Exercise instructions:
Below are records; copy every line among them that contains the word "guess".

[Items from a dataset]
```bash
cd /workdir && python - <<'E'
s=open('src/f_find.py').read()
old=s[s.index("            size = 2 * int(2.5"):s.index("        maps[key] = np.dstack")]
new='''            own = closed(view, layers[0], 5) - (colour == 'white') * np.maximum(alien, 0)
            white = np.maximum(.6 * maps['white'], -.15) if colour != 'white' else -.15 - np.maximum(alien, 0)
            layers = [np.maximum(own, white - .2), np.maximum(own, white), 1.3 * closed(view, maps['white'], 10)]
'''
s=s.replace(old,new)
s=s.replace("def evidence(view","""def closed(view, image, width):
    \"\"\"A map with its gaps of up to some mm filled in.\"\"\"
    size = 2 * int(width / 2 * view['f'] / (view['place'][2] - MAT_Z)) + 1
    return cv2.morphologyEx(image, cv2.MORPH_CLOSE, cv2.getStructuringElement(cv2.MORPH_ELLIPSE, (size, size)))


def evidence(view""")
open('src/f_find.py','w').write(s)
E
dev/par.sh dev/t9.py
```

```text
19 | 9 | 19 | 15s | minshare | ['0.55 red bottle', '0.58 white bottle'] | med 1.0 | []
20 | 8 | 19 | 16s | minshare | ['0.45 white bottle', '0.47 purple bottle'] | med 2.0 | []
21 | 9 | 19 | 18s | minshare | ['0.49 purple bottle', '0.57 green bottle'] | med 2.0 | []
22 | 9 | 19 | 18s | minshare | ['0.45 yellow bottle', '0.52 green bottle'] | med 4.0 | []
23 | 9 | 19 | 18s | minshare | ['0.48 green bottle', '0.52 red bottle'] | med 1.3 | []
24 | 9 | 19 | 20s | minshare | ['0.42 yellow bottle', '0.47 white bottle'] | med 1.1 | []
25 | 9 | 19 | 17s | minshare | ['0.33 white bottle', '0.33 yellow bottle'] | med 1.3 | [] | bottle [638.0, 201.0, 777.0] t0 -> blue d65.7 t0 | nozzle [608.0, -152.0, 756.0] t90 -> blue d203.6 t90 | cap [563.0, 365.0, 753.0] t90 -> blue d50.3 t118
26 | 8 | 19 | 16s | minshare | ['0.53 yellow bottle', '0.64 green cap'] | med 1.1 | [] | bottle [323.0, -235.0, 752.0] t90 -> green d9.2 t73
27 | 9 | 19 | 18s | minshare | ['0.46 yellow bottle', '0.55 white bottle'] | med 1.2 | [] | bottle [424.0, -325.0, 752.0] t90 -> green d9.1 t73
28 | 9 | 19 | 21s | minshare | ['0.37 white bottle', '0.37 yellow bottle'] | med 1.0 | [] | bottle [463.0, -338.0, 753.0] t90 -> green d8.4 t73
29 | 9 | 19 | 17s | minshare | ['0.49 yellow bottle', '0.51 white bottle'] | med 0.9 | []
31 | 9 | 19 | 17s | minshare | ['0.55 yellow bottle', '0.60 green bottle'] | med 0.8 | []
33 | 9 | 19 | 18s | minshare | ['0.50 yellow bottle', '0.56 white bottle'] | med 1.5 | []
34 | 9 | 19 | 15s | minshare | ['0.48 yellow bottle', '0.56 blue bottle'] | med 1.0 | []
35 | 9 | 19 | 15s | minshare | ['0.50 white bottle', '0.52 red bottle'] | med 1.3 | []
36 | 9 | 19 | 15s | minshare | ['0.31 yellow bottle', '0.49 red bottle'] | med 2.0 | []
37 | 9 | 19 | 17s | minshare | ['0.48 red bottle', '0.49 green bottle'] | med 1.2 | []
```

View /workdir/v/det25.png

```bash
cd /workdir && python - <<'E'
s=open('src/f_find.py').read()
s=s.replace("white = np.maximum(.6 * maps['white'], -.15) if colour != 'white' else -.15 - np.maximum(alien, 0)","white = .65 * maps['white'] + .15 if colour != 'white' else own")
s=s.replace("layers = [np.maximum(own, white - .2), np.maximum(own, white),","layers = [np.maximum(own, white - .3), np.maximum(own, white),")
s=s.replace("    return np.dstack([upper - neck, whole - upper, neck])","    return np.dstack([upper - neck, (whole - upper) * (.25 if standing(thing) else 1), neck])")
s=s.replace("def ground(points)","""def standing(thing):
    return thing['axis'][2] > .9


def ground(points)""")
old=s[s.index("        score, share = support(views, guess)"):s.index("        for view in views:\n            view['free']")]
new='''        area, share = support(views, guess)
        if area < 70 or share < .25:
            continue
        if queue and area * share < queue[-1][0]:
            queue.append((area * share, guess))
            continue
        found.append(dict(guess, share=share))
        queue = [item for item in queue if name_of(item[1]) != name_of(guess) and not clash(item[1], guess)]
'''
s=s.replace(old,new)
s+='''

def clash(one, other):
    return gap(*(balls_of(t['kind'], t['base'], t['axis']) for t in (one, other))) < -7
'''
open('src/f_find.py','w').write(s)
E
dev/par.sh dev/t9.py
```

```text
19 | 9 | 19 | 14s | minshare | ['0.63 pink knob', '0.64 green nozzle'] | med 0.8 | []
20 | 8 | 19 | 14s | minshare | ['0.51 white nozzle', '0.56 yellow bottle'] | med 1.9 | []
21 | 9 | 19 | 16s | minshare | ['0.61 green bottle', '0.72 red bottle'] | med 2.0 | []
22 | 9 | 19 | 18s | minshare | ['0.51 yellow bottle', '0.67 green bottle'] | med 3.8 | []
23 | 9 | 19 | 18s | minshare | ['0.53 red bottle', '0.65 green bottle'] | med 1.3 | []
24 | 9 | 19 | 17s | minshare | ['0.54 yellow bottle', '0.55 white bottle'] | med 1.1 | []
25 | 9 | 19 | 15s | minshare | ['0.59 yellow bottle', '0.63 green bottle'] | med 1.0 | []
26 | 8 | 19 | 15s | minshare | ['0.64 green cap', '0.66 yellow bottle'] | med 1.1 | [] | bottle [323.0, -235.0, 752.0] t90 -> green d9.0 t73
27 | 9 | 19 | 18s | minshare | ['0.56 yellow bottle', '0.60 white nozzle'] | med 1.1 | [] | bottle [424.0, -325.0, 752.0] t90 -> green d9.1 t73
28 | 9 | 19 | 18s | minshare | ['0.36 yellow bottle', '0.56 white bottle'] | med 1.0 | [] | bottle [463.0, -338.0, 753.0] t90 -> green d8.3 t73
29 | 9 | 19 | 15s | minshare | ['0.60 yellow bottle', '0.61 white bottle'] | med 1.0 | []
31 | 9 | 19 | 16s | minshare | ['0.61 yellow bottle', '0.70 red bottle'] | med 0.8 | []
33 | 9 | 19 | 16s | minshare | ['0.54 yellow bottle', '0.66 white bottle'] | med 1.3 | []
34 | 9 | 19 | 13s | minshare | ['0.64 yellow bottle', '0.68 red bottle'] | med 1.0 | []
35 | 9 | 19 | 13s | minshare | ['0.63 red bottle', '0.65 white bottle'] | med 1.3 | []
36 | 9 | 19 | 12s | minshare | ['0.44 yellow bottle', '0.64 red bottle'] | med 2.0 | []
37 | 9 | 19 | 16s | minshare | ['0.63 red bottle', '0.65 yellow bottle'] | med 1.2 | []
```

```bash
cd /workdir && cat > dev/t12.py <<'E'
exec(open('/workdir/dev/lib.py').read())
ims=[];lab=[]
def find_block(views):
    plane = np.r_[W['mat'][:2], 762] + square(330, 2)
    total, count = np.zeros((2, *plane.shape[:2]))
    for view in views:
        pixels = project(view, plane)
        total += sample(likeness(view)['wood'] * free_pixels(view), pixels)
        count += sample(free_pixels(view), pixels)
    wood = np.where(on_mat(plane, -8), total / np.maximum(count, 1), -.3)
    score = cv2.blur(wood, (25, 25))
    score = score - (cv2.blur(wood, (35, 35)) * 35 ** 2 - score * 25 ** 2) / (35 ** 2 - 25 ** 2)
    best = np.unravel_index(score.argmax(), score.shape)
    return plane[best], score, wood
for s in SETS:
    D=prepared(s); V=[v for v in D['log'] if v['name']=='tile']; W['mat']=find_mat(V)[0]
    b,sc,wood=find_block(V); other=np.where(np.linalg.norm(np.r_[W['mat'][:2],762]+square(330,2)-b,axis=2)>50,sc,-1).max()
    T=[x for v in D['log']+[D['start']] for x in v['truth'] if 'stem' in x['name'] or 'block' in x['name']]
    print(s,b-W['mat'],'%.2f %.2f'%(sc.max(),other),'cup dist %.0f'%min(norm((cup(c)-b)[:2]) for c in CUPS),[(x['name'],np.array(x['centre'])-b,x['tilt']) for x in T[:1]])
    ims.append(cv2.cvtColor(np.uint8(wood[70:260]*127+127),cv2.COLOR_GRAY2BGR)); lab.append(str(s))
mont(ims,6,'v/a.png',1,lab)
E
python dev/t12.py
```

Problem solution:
old=s[s.index("        score, share = support(views, guess)"):s.index("        for view in views:\n            view['free']")]
new='''        area, share = support(views, guess)
            queue.append((area * share, guess))
        found.append(dict(guess, share=share))
        queue = [item for item in queue if name_of(item[1]) != name_of(guess) and not clash(item[1], guess)]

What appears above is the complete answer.